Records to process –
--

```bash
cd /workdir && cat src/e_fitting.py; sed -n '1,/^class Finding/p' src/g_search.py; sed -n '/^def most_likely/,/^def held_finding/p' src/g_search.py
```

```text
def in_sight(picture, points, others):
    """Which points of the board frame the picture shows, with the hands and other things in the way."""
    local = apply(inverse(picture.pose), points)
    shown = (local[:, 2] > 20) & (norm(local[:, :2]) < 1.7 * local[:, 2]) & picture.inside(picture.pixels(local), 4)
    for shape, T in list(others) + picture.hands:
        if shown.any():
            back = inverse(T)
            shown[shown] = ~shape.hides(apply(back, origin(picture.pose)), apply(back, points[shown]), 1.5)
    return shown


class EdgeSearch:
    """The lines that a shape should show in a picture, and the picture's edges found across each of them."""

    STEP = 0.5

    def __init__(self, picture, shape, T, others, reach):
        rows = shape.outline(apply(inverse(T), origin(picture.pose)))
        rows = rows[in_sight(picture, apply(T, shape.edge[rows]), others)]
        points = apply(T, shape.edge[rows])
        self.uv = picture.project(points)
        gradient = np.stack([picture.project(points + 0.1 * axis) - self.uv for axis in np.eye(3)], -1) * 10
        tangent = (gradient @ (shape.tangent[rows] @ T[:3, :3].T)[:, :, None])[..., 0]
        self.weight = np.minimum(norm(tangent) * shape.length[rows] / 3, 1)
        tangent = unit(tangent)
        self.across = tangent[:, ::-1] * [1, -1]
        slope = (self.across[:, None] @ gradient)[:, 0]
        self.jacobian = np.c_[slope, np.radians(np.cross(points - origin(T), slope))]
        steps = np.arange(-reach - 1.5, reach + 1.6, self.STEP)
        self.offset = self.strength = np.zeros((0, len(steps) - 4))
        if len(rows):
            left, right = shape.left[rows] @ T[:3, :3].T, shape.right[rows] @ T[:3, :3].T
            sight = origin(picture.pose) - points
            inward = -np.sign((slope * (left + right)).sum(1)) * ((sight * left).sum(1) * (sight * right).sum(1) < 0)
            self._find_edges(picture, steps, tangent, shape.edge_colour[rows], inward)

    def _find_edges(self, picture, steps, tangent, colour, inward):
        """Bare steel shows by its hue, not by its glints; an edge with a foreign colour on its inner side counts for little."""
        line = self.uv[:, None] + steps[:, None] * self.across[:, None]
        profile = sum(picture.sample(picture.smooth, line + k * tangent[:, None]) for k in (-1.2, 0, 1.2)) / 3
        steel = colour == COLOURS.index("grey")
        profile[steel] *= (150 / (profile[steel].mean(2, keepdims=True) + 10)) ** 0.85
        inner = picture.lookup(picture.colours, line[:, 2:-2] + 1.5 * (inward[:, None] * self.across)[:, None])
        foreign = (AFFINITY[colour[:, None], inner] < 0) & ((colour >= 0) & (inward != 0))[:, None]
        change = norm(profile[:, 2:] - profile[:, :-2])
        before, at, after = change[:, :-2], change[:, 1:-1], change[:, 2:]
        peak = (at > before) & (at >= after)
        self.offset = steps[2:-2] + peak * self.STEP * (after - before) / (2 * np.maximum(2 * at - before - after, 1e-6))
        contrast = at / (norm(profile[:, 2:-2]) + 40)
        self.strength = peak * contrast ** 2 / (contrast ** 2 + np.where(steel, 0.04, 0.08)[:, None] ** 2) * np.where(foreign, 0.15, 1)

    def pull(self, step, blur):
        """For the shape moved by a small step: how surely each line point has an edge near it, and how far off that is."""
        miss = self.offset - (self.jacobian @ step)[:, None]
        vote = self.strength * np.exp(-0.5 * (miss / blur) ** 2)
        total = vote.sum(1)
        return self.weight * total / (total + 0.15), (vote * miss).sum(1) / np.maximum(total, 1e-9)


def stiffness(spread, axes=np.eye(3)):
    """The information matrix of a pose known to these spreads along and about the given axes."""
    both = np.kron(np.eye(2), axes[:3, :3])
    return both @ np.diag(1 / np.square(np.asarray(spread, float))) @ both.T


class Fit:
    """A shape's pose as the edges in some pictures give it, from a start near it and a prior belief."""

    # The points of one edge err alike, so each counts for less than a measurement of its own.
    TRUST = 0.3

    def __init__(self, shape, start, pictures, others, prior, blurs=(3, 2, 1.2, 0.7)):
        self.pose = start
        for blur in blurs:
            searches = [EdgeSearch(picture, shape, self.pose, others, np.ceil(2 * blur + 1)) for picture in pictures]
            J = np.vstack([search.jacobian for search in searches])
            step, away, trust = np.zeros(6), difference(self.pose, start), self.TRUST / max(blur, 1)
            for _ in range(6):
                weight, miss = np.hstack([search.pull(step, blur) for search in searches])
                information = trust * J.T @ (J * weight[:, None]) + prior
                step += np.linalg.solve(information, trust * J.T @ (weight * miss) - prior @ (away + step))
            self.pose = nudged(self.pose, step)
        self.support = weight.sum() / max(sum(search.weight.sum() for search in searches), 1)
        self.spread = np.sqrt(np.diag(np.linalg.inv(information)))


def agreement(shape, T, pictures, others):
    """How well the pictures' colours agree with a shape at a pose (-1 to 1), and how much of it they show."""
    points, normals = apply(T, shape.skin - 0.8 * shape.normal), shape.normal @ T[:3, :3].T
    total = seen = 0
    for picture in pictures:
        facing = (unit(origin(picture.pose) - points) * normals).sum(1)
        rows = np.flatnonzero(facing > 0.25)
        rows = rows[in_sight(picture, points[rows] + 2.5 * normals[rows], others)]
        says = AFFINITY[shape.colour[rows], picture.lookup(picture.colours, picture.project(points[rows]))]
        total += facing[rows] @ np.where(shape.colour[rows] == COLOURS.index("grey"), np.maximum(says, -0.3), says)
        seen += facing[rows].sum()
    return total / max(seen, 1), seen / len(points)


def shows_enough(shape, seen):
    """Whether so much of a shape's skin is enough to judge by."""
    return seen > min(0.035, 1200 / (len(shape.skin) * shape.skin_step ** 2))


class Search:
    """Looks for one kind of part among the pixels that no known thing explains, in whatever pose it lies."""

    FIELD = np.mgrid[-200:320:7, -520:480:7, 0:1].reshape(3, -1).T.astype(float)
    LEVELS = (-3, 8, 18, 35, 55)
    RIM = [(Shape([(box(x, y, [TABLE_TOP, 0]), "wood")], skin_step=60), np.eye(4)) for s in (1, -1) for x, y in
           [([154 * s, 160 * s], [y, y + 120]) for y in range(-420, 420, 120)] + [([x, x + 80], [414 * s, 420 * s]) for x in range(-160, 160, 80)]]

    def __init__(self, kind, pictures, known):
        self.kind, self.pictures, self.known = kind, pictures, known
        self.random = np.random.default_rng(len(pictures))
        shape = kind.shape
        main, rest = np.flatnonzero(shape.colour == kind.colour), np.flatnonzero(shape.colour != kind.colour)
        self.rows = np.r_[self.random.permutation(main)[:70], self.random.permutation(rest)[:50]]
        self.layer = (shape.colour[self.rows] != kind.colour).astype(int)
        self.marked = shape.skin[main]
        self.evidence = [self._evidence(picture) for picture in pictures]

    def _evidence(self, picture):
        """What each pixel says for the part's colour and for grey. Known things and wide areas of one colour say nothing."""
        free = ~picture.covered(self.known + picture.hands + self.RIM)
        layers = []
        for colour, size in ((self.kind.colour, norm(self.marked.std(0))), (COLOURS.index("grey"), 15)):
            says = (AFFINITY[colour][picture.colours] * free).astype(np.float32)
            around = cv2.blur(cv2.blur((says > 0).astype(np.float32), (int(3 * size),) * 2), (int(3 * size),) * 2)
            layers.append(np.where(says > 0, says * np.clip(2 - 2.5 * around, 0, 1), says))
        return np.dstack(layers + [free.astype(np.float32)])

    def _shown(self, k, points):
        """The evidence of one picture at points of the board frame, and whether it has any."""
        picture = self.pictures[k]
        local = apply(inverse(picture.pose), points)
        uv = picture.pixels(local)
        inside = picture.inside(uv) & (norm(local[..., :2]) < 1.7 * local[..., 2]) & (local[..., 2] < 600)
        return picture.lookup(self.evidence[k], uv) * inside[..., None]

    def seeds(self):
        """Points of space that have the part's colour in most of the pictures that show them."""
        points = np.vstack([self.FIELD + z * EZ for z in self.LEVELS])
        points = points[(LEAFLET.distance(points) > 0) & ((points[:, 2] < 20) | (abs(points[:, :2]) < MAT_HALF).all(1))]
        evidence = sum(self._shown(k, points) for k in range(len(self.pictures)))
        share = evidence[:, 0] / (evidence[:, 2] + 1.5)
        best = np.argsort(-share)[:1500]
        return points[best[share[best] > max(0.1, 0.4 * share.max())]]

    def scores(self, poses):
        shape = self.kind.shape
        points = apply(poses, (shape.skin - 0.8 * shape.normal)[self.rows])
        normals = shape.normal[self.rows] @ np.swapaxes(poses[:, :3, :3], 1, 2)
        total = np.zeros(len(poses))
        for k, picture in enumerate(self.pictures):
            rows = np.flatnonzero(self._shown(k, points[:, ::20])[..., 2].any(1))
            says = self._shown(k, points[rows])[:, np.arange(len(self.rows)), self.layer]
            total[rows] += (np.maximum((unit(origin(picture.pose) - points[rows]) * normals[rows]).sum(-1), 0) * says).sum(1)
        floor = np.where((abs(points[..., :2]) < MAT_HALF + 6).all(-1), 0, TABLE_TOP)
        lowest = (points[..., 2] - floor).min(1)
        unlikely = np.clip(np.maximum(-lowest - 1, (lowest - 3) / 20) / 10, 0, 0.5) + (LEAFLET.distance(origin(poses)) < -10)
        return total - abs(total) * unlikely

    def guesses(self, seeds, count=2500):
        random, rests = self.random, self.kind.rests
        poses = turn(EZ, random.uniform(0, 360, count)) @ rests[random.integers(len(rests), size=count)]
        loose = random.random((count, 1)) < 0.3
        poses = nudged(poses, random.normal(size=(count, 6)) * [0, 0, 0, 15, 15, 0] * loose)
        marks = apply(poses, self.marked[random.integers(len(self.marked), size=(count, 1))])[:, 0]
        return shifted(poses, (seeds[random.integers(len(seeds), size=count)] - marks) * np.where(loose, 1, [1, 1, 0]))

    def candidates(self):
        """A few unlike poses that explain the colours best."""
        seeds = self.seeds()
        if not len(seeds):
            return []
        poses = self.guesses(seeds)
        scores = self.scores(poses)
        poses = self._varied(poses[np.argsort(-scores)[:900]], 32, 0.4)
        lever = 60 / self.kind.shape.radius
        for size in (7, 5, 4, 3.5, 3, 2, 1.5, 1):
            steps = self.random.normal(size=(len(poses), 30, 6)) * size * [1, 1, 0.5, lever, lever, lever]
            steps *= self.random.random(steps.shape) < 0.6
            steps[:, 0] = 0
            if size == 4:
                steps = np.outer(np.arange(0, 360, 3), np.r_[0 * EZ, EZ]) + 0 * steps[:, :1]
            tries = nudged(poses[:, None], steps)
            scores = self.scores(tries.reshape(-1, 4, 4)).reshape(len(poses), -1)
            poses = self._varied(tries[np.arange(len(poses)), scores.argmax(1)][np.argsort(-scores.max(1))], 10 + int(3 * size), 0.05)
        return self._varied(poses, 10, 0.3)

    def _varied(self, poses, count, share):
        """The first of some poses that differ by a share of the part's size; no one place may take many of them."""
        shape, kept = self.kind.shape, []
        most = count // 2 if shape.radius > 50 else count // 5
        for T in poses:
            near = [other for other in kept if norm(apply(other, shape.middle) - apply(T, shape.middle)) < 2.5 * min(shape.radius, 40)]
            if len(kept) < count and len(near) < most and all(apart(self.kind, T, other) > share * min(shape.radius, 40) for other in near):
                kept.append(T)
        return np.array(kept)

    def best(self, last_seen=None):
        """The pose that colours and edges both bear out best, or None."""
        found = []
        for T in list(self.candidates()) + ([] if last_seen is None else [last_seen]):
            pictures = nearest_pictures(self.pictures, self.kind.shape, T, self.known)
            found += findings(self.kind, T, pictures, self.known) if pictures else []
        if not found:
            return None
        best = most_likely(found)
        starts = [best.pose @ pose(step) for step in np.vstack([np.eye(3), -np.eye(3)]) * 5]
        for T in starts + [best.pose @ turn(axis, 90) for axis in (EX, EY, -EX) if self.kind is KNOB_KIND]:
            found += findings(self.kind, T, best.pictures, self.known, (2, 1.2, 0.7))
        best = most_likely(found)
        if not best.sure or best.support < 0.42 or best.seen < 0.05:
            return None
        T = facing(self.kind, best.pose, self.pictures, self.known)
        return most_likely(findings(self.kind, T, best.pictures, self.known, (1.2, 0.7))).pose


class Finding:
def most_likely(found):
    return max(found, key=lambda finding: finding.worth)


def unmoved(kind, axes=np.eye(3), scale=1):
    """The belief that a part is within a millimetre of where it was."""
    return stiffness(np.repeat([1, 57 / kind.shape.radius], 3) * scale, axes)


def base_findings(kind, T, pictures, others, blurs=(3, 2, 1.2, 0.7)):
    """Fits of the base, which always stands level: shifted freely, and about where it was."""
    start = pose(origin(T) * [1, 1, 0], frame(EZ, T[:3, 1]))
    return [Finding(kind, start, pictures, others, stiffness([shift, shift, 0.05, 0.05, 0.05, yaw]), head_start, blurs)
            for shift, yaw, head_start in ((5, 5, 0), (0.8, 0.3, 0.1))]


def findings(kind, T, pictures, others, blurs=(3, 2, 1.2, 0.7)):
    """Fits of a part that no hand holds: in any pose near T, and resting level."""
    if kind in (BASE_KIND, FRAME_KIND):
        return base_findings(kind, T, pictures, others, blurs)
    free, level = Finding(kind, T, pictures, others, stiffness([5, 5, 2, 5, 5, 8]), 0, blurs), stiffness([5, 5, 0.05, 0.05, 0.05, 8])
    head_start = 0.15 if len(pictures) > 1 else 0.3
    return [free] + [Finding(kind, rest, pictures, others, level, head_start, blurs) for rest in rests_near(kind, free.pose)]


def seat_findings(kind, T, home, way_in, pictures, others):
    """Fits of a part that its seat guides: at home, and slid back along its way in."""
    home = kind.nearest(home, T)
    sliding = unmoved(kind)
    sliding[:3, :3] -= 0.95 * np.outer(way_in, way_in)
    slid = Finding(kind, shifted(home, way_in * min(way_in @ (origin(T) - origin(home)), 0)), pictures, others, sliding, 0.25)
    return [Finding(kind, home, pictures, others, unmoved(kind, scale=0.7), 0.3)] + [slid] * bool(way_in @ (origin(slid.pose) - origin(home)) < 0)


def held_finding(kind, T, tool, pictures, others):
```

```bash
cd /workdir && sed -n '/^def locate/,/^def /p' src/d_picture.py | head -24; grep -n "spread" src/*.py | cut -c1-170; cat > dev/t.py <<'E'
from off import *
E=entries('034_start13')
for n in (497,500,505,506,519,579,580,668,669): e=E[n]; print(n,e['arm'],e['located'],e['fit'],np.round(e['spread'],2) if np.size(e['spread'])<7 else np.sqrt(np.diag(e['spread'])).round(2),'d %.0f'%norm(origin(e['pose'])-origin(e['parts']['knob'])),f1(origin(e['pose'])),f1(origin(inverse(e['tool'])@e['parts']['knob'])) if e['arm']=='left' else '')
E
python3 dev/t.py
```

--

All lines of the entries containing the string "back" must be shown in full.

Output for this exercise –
            back = inverse(T)
            shown[shown] = ~shape.hides(apply(back, origin(picture.pose)), apply(back, points[shown]), 1.5)
    """Fits of a part that its seat guides: at home, and slid back along its way in."""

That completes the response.